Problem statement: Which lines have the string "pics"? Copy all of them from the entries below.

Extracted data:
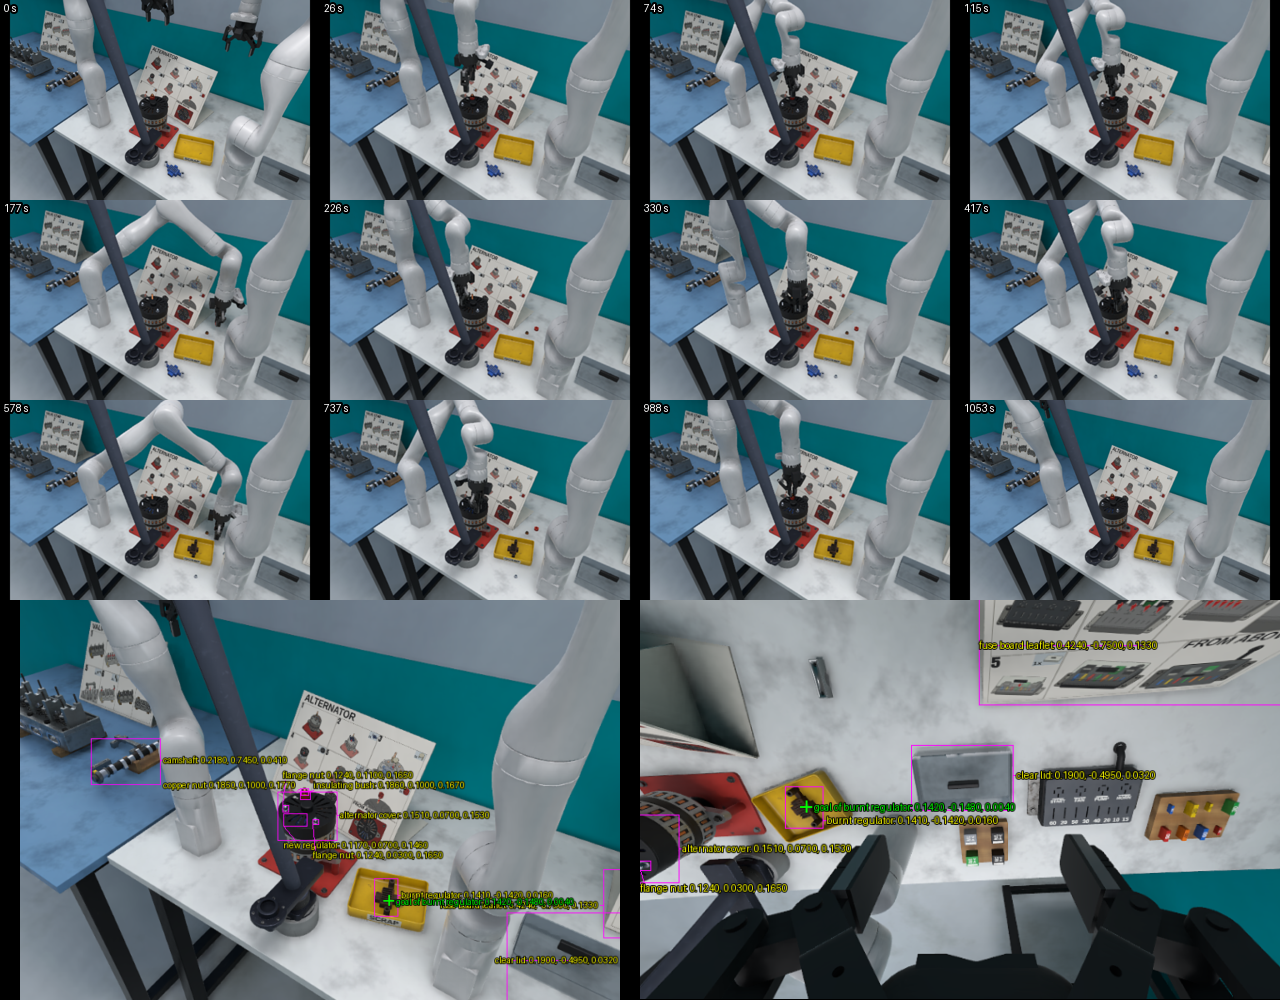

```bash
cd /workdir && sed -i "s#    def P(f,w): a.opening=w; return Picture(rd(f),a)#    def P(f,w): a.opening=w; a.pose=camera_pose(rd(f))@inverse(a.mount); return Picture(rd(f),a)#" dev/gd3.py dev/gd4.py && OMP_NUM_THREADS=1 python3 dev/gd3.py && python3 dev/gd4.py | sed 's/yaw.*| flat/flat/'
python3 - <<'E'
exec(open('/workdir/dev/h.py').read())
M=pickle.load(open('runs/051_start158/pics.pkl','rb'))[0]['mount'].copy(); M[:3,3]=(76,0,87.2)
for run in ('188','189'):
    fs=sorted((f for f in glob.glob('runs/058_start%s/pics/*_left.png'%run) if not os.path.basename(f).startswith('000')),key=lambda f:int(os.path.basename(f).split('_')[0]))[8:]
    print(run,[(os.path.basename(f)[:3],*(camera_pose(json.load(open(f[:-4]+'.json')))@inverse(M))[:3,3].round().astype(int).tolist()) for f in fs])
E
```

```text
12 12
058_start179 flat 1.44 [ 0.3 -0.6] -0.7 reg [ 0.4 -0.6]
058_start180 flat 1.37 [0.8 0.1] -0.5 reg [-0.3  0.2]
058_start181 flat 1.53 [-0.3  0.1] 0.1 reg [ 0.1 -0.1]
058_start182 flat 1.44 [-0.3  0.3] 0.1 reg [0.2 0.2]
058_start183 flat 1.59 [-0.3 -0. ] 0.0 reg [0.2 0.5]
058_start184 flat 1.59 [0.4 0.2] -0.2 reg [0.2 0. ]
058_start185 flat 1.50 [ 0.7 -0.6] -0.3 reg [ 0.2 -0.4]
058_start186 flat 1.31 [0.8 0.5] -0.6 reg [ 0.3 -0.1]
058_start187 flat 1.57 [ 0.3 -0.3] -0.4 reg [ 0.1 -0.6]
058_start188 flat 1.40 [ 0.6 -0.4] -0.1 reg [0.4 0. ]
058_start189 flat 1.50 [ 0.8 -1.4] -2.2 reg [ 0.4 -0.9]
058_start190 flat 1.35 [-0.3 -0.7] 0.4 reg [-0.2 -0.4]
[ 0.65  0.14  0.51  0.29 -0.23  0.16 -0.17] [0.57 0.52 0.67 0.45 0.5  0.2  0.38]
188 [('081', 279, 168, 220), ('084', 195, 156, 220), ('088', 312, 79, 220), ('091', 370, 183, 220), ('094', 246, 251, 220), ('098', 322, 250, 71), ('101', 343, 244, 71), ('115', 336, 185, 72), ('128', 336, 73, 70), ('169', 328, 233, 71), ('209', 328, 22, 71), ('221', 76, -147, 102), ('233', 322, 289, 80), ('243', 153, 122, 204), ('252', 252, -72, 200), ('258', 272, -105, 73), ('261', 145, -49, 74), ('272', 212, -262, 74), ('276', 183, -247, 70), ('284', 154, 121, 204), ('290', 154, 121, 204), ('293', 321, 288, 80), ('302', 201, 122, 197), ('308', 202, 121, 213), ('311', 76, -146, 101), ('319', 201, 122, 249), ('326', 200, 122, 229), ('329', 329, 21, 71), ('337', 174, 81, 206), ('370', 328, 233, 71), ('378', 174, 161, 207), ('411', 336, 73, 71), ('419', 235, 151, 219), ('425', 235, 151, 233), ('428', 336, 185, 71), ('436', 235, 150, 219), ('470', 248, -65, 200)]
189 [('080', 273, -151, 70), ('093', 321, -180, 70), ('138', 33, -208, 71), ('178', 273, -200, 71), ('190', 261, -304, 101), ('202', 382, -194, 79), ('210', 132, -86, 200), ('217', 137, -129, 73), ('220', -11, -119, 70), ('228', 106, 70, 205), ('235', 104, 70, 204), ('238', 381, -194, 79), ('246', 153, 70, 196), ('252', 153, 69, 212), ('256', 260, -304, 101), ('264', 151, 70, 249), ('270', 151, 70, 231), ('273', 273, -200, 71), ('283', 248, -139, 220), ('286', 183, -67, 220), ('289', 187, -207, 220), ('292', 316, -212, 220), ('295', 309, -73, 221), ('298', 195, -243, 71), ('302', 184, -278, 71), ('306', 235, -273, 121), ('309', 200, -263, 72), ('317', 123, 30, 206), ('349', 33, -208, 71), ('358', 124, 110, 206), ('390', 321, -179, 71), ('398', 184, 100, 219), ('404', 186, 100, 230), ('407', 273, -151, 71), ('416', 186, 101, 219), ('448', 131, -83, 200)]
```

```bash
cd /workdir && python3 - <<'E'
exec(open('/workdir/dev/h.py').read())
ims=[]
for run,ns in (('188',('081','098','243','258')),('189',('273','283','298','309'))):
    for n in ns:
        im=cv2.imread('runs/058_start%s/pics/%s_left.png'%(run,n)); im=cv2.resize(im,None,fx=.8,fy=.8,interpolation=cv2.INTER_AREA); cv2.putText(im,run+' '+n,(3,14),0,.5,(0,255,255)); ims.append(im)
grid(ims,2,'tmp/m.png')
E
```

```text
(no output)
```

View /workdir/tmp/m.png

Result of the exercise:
M=pickle.load(open('runs/051_start158/pics.pkl','rb'))[0]['mount'].copy(); M[:3,3]=(76,0,87.2)
    fs=sorted((f for f in glob.glob('runs/058_start%s/pics/*_left.png'%run) if not os.path.basename(f).startswith('000')),key=lambda f:int(os.path.basename(f).split('_')[0]))[8:]
        im=cv2.imread('runs/058_start%s/pics/%s_left.png'%(run,n)); im=cv2.resize(im,None,fx=.8,fy=.8,interpolation=cv2.INTER_AREA); cv2.putText(im,run+' '+n,(3,14),0,.5,(0,255,255)); ims.append(im)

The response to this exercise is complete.